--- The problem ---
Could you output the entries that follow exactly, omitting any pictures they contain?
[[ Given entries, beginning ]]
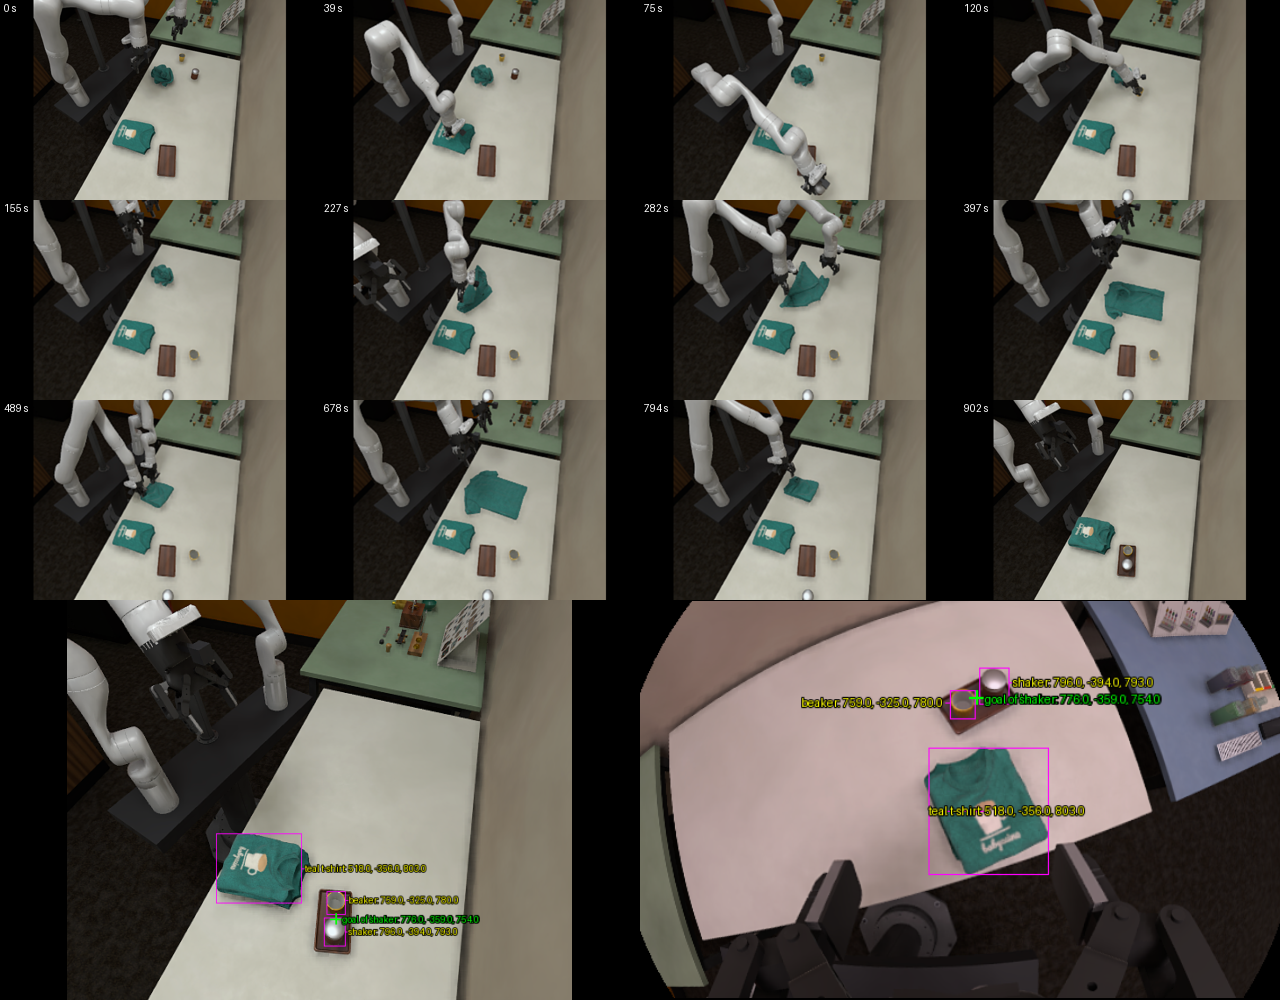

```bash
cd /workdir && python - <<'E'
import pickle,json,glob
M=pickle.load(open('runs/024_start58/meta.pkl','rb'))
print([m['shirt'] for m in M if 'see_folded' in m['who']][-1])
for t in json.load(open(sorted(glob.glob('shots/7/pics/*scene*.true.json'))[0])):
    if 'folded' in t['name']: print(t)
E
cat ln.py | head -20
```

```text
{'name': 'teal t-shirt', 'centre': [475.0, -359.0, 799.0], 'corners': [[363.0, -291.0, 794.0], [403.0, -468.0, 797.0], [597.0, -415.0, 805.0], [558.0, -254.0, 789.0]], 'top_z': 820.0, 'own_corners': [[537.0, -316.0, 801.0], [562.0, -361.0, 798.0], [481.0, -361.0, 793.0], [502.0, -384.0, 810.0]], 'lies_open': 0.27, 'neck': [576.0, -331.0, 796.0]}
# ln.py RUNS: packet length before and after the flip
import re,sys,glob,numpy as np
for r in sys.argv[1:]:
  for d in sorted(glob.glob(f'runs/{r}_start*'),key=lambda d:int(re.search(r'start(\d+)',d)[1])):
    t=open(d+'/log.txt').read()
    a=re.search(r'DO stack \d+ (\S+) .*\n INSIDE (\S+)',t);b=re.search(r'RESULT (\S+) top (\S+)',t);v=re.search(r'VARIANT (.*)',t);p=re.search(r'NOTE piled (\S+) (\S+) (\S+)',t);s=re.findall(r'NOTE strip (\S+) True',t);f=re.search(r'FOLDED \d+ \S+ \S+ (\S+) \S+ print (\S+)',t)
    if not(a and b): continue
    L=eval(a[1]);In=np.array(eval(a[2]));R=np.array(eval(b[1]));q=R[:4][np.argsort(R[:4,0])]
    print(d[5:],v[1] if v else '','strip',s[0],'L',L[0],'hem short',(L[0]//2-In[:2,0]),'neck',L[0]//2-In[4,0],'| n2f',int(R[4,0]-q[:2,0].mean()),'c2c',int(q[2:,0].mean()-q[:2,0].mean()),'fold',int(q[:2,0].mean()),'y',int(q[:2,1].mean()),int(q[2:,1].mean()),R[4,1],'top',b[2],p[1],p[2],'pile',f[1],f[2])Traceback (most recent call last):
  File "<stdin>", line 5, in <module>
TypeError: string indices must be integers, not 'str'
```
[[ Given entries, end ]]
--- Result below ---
```bash
cd /workdir && python - <<'E'
import pickle,json,glob
M=pickle.load(open('runs/024_start58/meta.pkl','rb'))
print([m['shirt'] for m in M if 'see_folded' in m['who']][-1])
for t in json.load(open(sorted(glob.glob('shots/7/pics/*scene*.true.json'))[0])):
    if 'folded' in t['name']: print(t)
E
cat ln.py | head -20
```

```text
{'name': 'teal t-shirt', 'centre': [475.0, -359.0, 799.0], 'corners': [[363.0, -291.0, 794.0], [403.0, -468.0, 797.0], [597.0, -415.0, 805.0], [558.0, -254.0, 789.0]], 'top_z': 820.0, 'own_corners': [[537.0, -316.0, 801.0], [562.0, -361.0, 798.0], [481.0, -361.0, 793.0], [502.0, -384.0, 810.0]], 'lies_open': 0.27, 'neck': [576.0, -331.0, 796.0]}
# ln.py RUNS: packet length before and after the flip
import re,sys,glob,numpy as np
for r in sys.argv[1:]:
  for d in sorted(glob.glob(f'runs/{r}_start*'),key=lambda d:int(re.search(r'start(\d+)',d)[1])):
    t=open(d+'/log.txt').read()
    a=re.search(r'DO stack \d+ (\S+) .*\n INSIDE (\S+)',t);b=re.search(r'RESULT (\S+) top (\S+)',t);v=re.search(r'VARIANT (.*)',t);p=re.search(r'NOTE piled (\S+) (\S+) (\S+)',t);s=re.findall(r'NOTE strip (\S+) True',t);f=re.search(r'FOLDED \d+ \S+ \S+ (\S+) \S+ print (\S+)',t)
    if not(a and b): continue
    L=eval(a[1]);In=np.array(eval(a[2]));R=np.array(eval(b[1]));q=R[:4][np.argsort(R[:4,0])]
    print(d[5:],v[1] if v else '','strip',s[0],'L',L[0],'hem short',(L[0]//2-In[:2,0]),'neck',L[0]//2-In[4,0],'| n2f',int(R[4,0]-q[:2,0].mean()),'c2c',int(q[2:,0].mean()-q[:2,0].mean()),'fold',int(q[:2,0].mean()),'y',int(q[:2,1].mean()),int(q[2:,1].mean()),R[4,1],'top',b[2],p[1],p[2],'pile',f[1],f[2])Traceback (most recent call last):
  File "<stdin>", line 5, in <module>
TypeError: string indices must be integers, not 'str'
```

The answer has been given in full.